The group called it a “precautionary measure aimed at supporting the stability of the oil market.”

The news sent prices for West Texas Intermediate (WTI) crude higher, closing Monday at $80.42 a barrel, an increase of almost $5. It also marks a quick recovery from last month’s price dip, when benchmark U.S. oil tumbled below $65 a barrel amid international banking turmoil and concerns about its effect on energy demand.

“This caught the market by surprise. It certainly wasn’t in anyone’s playbook,” Al Salazar, vice-president of intelligence at energy analytics firm Enverus, said Monday.

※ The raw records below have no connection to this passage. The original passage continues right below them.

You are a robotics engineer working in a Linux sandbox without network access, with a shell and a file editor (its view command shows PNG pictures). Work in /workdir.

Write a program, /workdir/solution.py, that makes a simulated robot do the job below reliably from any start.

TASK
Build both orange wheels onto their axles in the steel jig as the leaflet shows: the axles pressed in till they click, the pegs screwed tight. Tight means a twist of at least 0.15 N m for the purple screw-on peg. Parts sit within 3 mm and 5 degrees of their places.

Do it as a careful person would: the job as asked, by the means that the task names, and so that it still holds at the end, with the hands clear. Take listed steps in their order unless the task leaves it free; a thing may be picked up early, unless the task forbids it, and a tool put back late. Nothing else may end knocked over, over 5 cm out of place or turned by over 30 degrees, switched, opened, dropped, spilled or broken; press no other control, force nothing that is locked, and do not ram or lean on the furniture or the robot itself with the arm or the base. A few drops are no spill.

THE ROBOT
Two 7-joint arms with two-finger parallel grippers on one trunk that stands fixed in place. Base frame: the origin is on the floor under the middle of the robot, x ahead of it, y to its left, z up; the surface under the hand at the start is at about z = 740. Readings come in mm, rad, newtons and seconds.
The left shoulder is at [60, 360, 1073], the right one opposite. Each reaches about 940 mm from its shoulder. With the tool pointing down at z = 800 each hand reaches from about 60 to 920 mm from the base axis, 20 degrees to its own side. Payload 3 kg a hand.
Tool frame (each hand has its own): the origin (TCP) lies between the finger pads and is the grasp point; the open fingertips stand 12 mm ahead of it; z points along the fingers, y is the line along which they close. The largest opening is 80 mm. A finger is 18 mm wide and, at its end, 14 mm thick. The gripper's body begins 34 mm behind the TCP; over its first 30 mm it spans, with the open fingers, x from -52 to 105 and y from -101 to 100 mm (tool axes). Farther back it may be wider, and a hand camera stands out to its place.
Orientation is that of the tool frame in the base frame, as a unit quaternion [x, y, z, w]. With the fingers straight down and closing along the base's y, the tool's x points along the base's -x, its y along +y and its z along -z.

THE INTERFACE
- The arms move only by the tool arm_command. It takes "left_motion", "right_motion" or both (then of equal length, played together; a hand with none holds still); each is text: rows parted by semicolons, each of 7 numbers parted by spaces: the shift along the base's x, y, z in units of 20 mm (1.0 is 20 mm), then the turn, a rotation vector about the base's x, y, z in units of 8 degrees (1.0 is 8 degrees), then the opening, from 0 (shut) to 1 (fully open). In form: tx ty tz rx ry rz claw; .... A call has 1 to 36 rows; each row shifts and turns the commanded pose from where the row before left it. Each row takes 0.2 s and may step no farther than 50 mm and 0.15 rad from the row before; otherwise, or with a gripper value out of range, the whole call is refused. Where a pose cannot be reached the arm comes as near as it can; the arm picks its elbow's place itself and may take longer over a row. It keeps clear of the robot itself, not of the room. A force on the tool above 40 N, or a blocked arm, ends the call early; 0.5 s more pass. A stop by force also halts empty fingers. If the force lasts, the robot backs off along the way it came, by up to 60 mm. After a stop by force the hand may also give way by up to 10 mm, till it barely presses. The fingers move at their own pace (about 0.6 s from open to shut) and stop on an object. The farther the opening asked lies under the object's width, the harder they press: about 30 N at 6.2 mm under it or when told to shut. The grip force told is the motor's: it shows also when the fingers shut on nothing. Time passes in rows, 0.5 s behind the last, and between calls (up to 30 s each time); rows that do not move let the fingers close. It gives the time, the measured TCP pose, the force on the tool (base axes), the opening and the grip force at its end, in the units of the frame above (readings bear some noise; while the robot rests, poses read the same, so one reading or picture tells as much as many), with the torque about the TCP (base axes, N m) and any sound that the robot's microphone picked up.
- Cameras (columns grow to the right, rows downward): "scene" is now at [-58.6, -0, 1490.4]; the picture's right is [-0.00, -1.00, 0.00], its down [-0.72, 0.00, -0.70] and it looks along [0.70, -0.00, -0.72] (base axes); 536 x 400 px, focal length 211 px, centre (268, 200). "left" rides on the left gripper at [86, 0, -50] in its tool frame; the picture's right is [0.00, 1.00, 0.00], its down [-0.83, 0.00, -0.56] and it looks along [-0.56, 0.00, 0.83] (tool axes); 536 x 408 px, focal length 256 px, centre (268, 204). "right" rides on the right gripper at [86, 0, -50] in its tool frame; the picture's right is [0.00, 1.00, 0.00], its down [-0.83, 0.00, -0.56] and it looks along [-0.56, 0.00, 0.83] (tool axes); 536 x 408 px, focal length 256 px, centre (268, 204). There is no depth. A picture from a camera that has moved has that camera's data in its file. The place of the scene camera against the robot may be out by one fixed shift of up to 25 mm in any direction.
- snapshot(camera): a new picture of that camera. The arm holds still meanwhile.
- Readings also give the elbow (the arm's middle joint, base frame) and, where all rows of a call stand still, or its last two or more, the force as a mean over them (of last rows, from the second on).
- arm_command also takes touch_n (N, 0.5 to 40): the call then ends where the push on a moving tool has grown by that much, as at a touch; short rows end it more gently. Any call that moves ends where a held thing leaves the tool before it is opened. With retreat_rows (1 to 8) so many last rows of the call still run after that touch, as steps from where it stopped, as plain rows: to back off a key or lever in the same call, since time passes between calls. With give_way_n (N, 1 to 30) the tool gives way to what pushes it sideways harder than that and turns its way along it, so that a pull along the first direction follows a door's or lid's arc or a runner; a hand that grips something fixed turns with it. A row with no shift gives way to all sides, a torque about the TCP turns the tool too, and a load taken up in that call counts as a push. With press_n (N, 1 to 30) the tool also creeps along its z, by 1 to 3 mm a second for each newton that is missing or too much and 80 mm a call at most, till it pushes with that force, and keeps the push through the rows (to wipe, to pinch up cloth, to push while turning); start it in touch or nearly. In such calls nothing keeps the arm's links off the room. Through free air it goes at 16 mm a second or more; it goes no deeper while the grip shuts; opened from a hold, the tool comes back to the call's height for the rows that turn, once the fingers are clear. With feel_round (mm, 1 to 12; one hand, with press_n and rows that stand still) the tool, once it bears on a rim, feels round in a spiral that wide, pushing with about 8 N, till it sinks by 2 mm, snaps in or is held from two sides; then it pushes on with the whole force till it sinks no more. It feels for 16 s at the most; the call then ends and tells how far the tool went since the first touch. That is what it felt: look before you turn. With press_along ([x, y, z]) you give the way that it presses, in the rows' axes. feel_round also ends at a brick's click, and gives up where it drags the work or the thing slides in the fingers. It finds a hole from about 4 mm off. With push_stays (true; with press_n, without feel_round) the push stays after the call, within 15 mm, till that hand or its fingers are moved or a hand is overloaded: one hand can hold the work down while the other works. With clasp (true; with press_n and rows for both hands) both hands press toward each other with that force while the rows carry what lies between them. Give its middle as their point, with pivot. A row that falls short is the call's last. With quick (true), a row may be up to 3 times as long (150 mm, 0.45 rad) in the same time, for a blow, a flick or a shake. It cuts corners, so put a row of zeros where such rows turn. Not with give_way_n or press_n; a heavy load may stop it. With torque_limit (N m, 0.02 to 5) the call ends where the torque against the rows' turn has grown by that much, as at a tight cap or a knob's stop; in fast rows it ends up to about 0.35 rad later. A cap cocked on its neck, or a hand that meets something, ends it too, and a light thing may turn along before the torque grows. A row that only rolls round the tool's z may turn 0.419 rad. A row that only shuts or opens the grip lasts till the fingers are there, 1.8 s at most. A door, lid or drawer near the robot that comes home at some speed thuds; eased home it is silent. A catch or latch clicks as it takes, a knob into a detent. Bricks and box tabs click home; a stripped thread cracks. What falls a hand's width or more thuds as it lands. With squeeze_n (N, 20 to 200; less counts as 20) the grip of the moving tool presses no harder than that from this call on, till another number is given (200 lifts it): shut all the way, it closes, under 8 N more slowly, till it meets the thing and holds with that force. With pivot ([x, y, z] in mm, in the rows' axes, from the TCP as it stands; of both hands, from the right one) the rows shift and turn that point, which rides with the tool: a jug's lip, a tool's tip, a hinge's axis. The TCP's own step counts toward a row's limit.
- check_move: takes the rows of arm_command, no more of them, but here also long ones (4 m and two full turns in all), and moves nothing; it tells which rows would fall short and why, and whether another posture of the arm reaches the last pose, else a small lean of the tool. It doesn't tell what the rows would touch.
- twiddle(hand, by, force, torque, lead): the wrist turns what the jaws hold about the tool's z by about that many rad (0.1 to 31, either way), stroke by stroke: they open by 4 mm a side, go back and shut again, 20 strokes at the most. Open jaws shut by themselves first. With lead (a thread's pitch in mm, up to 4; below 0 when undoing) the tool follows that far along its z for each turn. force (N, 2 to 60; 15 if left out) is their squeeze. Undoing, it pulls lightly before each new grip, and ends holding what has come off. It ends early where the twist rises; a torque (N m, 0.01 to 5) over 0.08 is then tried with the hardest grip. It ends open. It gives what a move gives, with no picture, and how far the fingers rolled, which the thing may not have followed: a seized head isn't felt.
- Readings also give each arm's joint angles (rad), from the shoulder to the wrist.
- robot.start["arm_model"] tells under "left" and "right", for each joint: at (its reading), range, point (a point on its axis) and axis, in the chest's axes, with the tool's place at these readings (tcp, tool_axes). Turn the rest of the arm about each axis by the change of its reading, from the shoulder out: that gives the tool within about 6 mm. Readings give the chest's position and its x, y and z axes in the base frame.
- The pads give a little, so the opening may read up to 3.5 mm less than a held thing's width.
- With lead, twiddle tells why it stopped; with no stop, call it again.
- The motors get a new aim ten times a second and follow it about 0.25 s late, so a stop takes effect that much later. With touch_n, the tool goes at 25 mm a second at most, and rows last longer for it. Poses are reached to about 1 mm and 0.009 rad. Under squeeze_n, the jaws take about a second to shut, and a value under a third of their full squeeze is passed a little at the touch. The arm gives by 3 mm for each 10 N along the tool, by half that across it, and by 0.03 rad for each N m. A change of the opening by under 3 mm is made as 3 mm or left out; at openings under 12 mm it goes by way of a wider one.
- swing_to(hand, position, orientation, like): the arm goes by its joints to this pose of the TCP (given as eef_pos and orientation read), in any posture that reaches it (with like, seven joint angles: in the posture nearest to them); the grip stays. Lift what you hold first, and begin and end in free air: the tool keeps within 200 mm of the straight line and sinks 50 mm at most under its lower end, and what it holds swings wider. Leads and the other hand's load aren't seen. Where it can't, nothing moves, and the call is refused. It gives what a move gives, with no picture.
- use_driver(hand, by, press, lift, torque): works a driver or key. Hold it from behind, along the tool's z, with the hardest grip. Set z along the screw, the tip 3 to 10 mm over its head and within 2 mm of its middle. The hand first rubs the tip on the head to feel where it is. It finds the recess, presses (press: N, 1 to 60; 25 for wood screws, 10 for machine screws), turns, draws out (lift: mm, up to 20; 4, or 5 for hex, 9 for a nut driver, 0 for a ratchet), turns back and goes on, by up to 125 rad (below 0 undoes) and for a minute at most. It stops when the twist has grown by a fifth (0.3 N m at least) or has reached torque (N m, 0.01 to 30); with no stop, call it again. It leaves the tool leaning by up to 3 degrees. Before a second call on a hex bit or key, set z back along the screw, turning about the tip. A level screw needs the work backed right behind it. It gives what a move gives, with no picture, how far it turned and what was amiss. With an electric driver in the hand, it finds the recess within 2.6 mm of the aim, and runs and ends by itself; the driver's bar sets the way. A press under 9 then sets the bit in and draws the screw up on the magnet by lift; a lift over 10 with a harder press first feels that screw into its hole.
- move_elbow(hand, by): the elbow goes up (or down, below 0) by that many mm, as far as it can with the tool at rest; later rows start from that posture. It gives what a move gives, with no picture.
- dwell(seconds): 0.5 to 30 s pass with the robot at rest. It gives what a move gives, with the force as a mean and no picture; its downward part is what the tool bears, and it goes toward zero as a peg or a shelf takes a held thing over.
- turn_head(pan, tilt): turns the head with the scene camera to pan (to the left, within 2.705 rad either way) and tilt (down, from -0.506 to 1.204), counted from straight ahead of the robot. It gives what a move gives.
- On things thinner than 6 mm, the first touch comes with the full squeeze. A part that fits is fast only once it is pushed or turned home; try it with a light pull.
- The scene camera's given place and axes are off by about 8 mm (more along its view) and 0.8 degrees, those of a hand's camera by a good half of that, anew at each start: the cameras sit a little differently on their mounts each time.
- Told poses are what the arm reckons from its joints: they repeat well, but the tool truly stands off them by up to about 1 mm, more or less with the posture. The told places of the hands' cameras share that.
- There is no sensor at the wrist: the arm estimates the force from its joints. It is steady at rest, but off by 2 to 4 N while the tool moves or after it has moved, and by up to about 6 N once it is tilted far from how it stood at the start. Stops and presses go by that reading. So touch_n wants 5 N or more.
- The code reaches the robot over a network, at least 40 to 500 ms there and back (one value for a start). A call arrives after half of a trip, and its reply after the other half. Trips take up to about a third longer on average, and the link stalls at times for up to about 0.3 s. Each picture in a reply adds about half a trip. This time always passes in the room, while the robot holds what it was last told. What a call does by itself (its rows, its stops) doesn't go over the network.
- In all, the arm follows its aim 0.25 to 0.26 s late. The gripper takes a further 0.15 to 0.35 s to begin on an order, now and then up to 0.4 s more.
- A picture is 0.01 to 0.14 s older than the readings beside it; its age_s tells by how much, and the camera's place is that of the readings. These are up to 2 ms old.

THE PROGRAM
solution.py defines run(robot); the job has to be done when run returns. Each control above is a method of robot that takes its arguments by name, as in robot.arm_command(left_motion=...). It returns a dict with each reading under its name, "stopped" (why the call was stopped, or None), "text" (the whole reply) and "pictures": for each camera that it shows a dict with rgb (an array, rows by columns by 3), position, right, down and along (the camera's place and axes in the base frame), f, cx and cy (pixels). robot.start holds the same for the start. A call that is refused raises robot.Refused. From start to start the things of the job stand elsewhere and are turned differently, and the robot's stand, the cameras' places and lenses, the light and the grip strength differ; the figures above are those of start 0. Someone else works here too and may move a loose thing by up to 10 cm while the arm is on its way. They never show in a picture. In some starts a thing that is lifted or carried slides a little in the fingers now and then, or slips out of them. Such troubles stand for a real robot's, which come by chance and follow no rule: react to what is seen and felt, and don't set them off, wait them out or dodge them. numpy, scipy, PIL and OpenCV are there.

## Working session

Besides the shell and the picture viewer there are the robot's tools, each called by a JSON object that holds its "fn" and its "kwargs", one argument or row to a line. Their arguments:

“With this cut, it almost just locks it in, that we’ll get $100 a barrel in the back half of the year.”

This is the second production cut by OPEC+ since last fall, as it announced a two million bpd reduction in output (starting in November) after prices fell from more than $120 a barrel last summer. As well, expected Russian oil production has been reduced by 500,000 barrels per day until the end of this year.

Analysts anticipate oil prices are headed higher this year as demand increases when the summer driving season arrives. Several years of underinvestment by the global industry has also limited the sector’s ability to quickly increase output.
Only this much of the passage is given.